Users were enthusiastic about the system, Chiari says. There were about 30 falls during that time, he notes, which were detected by the system and properly transmitted to the appropriate caregivers. Since the pilot's conclusion, Chiari adds, researchers have been studying the results, which show that the system works properly and is ready for broader use. "It's our belief that these kinds of tools offer an advantage. Even the users themselves offered very positive feedback; they recognized that it was a support, and not a cumbersome technology," he says, indicating that the small form factor made the sensor easy to wear and to use. "We are now looking to do a larger clinical study," he states, in Europe, North America or both.
If the group can conduct a larger pilot and obtain the interest of commercial technology providers, Chiari indicates, the system could offer the health-care industry the ability to provide tele-rehabilitation (training and physical therapy), tele-monitoring (storing data regarding a wearer's movements) and tele-care (sending fall data to caregivers).
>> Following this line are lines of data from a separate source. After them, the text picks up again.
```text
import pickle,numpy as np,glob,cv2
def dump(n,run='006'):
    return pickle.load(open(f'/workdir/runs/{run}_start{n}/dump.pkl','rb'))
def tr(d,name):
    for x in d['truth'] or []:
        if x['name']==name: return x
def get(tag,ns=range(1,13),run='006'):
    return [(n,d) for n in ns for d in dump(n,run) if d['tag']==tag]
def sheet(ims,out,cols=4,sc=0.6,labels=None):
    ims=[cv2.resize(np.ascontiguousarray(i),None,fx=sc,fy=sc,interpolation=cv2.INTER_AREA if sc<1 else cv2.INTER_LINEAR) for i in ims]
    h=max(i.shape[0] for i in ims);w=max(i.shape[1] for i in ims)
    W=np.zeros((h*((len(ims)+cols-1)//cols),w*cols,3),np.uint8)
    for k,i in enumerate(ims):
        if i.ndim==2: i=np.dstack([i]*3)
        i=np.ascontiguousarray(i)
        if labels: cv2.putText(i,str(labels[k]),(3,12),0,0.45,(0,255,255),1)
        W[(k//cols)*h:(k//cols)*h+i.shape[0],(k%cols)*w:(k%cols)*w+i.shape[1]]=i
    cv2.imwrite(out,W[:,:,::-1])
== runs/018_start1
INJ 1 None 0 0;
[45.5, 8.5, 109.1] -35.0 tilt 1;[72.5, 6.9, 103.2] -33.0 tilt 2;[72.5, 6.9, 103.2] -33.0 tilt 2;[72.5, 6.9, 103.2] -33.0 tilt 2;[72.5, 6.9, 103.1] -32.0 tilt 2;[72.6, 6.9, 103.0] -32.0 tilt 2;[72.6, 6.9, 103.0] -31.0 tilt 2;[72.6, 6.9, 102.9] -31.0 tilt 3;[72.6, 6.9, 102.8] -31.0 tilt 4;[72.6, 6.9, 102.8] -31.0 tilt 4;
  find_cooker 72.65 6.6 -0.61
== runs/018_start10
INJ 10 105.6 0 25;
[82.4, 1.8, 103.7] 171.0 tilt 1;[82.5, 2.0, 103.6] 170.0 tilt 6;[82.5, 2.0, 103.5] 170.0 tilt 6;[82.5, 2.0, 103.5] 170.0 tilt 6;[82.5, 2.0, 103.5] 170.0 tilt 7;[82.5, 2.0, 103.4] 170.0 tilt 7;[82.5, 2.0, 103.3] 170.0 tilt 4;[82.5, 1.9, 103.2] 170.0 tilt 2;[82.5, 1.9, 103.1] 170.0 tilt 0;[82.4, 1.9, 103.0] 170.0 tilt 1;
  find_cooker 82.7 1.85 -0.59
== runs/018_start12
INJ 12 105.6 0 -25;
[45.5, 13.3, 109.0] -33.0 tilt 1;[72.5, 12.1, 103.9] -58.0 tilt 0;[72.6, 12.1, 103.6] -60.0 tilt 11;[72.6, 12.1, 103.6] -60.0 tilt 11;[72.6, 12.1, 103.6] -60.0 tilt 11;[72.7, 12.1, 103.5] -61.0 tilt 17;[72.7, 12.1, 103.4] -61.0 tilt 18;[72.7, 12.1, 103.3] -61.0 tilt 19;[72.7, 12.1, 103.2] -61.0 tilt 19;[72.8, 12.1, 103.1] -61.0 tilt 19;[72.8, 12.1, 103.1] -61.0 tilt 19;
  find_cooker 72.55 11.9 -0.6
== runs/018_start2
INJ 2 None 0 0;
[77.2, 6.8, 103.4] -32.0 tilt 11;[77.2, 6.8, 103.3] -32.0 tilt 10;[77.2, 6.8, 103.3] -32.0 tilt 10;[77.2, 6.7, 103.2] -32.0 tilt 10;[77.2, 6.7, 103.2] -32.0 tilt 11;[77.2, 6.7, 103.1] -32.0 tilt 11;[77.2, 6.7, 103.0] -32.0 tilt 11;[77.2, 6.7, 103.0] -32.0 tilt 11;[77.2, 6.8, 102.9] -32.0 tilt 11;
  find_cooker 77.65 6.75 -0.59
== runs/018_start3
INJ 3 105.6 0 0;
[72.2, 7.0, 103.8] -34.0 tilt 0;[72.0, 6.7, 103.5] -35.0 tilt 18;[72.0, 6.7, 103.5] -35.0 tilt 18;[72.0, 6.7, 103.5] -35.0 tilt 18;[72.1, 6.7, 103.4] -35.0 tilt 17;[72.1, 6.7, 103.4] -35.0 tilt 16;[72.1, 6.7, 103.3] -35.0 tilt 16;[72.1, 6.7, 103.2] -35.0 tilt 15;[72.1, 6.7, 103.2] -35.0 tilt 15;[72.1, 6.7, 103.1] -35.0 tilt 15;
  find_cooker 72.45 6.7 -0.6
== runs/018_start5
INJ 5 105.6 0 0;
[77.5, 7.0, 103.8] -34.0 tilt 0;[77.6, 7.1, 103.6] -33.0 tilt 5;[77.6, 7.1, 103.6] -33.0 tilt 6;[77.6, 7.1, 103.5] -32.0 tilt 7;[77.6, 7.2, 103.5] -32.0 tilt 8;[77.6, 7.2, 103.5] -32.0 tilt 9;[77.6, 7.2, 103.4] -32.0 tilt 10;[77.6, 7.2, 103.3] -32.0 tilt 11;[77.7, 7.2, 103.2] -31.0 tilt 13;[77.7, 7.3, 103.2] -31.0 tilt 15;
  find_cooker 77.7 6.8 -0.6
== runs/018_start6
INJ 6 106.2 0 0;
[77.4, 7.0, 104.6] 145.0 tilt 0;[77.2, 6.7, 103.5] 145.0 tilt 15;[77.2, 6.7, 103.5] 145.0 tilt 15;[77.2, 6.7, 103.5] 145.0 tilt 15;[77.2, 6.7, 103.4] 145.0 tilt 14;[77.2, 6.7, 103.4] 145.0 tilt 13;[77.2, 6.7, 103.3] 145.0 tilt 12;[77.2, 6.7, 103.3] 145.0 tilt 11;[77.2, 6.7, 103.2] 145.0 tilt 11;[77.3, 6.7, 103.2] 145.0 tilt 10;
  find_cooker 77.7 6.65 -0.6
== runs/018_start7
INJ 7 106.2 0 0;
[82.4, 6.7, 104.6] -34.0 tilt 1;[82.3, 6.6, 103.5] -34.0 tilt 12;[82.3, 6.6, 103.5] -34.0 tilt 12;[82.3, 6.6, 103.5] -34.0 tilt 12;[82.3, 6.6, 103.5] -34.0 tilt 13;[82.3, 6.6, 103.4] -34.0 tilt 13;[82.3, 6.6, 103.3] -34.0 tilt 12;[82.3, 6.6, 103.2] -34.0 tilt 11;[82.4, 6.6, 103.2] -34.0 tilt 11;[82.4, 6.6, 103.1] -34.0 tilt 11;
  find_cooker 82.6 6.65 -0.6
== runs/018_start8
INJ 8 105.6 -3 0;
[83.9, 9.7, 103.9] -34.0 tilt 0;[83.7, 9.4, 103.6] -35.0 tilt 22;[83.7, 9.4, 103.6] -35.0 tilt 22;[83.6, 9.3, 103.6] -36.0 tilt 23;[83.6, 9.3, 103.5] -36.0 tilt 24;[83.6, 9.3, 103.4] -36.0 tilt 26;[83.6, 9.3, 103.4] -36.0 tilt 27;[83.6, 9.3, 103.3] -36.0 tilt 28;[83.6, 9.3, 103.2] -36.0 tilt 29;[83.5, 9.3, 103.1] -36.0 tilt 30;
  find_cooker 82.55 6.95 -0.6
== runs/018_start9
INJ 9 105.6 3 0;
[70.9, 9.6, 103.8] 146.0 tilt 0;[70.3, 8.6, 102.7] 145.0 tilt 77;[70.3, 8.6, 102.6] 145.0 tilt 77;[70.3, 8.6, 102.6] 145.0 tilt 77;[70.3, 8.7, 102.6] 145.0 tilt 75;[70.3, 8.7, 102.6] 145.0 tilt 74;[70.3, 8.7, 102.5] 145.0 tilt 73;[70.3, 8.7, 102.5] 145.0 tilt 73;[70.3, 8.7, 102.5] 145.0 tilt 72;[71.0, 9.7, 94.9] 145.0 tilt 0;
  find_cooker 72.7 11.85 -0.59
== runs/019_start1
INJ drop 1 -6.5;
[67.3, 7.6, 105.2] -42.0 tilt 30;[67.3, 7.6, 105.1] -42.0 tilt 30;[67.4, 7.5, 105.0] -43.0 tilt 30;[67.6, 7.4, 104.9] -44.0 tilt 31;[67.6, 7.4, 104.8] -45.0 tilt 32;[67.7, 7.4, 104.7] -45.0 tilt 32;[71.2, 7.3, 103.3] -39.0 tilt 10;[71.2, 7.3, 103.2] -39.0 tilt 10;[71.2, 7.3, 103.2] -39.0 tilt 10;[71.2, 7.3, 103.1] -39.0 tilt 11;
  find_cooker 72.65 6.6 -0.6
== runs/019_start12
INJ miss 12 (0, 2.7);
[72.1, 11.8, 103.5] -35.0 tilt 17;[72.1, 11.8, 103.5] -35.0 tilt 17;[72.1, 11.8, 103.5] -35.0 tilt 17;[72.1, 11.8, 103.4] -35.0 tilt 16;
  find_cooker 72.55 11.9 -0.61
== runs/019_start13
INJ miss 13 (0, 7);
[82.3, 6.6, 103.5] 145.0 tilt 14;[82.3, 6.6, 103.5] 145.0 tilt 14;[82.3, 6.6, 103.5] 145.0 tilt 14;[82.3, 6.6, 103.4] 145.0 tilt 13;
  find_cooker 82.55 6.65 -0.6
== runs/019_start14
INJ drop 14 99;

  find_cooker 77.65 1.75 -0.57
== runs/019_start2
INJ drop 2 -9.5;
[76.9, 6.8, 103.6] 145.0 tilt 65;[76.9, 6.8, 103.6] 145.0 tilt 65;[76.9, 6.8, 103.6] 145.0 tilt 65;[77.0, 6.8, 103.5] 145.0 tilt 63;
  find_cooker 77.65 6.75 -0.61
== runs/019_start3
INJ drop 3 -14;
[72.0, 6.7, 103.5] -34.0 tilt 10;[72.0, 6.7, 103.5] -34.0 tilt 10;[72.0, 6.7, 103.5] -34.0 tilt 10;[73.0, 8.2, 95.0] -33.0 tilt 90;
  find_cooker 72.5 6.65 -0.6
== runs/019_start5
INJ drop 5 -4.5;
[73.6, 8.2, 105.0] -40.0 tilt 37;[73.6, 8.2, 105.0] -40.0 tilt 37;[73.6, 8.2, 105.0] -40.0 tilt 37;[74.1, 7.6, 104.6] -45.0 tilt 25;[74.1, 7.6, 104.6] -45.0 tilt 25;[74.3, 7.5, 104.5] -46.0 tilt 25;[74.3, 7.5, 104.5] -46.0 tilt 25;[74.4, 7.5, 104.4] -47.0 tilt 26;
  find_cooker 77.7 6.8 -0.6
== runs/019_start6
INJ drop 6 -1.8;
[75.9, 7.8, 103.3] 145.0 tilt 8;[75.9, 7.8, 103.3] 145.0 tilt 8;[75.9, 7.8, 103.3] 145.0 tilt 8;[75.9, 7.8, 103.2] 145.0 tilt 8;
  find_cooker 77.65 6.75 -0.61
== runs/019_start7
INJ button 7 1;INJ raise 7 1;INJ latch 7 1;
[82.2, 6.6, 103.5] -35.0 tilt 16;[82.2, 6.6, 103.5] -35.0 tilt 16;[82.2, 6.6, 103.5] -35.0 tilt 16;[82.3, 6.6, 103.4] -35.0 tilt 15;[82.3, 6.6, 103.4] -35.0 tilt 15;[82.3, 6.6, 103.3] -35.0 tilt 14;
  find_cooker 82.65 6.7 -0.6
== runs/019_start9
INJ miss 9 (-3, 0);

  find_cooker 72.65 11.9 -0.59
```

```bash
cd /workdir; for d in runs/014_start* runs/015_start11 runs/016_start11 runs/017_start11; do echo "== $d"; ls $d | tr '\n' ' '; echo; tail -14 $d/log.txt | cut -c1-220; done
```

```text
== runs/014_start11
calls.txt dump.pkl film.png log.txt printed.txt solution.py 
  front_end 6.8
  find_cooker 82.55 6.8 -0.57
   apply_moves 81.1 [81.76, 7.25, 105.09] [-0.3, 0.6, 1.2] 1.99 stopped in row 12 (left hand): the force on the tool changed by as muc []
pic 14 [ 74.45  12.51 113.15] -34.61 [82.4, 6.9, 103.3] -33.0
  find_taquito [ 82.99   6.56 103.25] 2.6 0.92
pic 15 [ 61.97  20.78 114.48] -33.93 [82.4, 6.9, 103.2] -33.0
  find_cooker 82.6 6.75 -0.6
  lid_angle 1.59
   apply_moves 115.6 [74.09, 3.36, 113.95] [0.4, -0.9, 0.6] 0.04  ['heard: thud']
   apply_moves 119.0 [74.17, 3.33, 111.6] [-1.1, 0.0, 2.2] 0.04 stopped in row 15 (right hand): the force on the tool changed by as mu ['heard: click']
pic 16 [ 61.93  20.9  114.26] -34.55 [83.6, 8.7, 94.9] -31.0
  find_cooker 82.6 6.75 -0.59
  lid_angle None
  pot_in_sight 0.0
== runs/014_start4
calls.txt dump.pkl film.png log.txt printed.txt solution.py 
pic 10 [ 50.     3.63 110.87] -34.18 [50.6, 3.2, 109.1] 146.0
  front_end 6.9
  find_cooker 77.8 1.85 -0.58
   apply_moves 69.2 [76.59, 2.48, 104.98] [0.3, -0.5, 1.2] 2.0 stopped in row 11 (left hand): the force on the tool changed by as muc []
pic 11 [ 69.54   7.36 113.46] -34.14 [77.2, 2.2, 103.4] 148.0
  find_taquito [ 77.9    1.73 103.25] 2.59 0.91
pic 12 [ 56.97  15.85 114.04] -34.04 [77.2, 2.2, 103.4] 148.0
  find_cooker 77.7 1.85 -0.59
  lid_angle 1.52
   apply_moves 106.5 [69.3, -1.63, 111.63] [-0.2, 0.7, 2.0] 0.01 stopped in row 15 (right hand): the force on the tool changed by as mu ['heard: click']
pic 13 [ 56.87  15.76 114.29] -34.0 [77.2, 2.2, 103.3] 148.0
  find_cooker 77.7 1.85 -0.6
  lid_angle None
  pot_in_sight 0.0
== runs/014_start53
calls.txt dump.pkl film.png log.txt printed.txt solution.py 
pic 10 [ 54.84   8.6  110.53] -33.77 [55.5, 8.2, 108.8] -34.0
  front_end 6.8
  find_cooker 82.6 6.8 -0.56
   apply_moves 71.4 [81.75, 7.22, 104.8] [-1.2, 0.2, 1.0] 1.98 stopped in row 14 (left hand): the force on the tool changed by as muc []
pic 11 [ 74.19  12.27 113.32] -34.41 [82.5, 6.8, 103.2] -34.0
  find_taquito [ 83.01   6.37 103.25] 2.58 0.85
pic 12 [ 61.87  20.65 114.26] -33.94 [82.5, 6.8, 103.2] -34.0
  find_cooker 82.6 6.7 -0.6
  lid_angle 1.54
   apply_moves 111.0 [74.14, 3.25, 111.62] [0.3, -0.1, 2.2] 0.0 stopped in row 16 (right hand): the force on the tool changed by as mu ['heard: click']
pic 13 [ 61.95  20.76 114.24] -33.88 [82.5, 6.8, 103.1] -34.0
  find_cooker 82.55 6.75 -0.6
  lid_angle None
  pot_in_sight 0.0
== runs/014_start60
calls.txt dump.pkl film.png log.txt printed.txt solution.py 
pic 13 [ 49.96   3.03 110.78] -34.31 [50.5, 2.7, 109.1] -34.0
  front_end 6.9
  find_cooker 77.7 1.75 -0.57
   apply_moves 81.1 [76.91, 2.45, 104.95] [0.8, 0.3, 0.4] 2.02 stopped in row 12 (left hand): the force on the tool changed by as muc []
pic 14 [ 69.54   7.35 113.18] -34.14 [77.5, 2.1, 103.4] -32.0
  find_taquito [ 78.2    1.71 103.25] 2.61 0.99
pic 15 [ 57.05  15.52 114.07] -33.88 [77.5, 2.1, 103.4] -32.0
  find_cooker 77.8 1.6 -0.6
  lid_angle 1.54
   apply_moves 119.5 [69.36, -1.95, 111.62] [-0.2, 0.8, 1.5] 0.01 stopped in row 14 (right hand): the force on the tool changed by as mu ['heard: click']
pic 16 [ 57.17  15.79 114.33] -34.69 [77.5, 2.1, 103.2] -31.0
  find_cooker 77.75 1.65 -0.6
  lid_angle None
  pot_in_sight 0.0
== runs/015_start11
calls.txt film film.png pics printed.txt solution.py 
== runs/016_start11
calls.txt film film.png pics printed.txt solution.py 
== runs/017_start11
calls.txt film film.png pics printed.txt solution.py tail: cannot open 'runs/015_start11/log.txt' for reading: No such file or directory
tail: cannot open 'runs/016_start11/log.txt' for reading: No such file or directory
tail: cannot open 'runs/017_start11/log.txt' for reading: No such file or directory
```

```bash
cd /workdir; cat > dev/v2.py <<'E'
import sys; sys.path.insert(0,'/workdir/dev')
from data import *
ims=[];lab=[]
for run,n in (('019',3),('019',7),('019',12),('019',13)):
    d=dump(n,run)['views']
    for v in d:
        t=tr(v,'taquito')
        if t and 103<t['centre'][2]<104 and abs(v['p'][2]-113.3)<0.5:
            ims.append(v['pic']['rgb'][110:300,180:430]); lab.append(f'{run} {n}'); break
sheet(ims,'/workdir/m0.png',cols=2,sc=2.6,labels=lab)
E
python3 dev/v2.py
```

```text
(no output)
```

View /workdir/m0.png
In this way, he says, a caregiver would not be solely reliant on the personal recollections of patients (or their family members) regarding the types of activities that were done, the kinds of falls that may have occurred and whether a patient's movements have been hindered by an injury or illness.
The researchers estimate that the remote monitoring system would cost around €25 ($35) weekly for each patient if used for 20 weeks, since a unit combining the sensors and transmitter would retail for approximately €2,500.